SENIOR SERIES: A profile look at triumphs and struggles experienced by some Aurora senior prep athletes in the time of the coronavirus pandemic:
Courtney Oakes is Sentinel Colorado Sports Editor. Reach him at 303-750-7555 or [email protected] Twitter: @aurorasports. IG: Sentinel Prep Sports
Just a couple of years ago, Dakota Makinen knew next to nothing about golf.
The game has turned out to be the golden ticket for the future for the 18-year-old Aurora resident.
Before the coronavirus pandemic threw everything into chaos, Makinen became one of the 2020 winners of the Chick Evans Scholarship, which annually goes to a number of graduating high school senior caddies who demonstrate excellence on and off the golf course. The full-ride scholarship — named for famed Chicago amateur golfer Charles “Chick” Evans Jr. — has provided for the higher educational needs of more than 11,000 caddies since its inception in 1930.

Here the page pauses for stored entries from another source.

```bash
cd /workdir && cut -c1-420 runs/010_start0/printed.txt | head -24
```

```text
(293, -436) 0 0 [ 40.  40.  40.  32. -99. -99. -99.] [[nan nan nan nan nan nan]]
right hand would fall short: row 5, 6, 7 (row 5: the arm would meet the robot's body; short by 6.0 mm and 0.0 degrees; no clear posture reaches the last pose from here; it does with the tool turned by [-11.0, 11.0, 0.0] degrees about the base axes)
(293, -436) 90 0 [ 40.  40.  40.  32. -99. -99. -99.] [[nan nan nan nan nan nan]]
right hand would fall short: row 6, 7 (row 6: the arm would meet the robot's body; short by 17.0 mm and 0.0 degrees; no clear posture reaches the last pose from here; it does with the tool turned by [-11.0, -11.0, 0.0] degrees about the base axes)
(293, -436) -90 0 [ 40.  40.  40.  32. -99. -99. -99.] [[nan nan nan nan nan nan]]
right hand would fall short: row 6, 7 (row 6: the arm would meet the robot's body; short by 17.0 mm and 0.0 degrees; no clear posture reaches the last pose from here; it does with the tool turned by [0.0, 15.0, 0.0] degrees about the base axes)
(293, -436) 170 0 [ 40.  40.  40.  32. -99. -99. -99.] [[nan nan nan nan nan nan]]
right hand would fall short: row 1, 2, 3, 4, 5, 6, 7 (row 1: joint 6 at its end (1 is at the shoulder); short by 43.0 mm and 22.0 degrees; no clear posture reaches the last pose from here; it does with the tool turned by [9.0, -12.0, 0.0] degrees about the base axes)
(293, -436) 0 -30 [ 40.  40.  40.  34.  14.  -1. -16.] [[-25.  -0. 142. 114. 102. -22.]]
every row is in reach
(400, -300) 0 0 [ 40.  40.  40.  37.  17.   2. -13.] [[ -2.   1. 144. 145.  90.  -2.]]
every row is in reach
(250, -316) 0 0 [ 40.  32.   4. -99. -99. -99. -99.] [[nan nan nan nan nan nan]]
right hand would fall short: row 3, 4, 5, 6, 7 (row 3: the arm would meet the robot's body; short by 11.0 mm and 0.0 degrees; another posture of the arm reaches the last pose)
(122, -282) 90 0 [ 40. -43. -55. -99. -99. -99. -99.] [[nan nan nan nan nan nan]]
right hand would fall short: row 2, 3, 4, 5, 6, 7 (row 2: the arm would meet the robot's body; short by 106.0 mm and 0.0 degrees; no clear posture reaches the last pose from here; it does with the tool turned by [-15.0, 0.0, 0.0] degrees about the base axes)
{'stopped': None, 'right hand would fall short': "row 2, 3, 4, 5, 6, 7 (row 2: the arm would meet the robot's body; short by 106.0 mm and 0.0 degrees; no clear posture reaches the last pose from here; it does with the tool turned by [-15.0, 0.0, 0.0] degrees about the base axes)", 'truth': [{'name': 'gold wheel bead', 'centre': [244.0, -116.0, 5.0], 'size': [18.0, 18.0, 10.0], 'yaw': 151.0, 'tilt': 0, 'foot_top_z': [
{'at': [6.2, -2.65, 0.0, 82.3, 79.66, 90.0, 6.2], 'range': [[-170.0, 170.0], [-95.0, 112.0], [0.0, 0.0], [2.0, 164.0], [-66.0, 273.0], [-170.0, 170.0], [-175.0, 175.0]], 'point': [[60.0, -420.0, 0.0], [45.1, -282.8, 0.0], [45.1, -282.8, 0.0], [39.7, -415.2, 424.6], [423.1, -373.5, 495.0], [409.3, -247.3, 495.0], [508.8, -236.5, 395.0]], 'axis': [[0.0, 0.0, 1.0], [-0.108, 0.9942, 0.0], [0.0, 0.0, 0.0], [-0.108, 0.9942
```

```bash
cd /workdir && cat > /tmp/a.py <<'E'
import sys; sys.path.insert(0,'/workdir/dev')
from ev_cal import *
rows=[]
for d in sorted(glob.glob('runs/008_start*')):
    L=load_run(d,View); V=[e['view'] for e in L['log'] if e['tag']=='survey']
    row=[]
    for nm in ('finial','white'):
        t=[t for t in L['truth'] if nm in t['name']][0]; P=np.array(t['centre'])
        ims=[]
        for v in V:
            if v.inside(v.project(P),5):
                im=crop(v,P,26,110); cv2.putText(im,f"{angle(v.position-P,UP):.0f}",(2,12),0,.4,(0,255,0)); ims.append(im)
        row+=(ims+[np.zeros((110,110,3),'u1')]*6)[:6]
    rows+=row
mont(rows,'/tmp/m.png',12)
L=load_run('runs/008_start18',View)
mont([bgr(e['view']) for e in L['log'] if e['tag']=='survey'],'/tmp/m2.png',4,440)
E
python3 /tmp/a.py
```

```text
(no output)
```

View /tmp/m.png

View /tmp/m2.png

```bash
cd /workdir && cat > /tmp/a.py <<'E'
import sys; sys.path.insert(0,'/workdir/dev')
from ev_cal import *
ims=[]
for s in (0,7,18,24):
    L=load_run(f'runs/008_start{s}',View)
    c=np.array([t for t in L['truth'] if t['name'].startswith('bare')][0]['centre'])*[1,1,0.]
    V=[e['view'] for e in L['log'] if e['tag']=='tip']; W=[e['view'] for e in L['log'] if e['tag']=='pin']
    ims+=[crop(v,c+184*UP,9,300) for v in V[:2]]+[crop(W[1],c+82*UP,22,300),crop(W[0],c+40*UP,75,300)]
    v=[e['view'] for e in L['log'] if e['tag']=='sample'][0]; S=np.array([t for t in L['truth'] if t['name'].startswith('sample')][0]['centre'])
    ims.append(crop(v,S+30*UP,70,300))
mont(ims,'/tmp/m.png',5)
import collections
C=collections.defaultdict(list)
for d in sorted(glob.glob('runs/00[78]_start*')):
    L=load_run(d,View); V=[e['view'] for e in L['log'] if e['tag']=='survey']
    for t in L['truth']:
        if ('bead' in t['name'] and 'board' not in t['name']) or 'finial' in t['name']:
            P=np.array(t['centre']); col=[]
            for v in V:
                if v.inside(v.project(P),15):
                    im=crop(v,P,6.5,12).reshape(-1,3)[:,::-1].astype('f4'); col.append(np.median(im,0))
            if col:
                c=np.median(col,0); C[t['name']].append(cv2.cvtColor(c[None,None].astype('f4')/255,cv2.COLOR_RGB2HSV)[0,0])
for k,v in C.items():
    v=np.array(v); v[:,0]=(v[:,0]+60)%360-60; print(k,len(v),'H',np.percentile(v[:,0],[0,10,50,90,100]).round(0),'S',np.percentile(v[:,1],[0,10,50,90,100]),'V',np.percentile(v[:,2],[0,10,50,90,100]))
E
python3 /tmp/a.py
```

“I started off literally knowing almost nothing about golf; the day before (caddy) training, I was begging my dad to show me which one was the putter and which was the driver,” Makinen told the Sentinel.
“I picked up most of my knowledge in tournaments and high stakes moments where players will talk out loud. The other caddies were super nice to me when I came in and they would also fill me in on lingo and jargon, so that helped, too.”
Even after two years and 175 loops (rounds) she’s caddied — plus a few years watching her dad, Ben, play on a recreational basis — she still considers herself far from an expert on the game. But Makinen has mastered the mental part of the job, which has made her an often-requested caddy at the Denver Country Club.
“I think it is very much about being able to quickly assess someone,” she said. “Each player is unique and individual in their own way, so you have to approach them differently. It’s all about human connection and understanding right of the bat what kind of person they are and what they need.”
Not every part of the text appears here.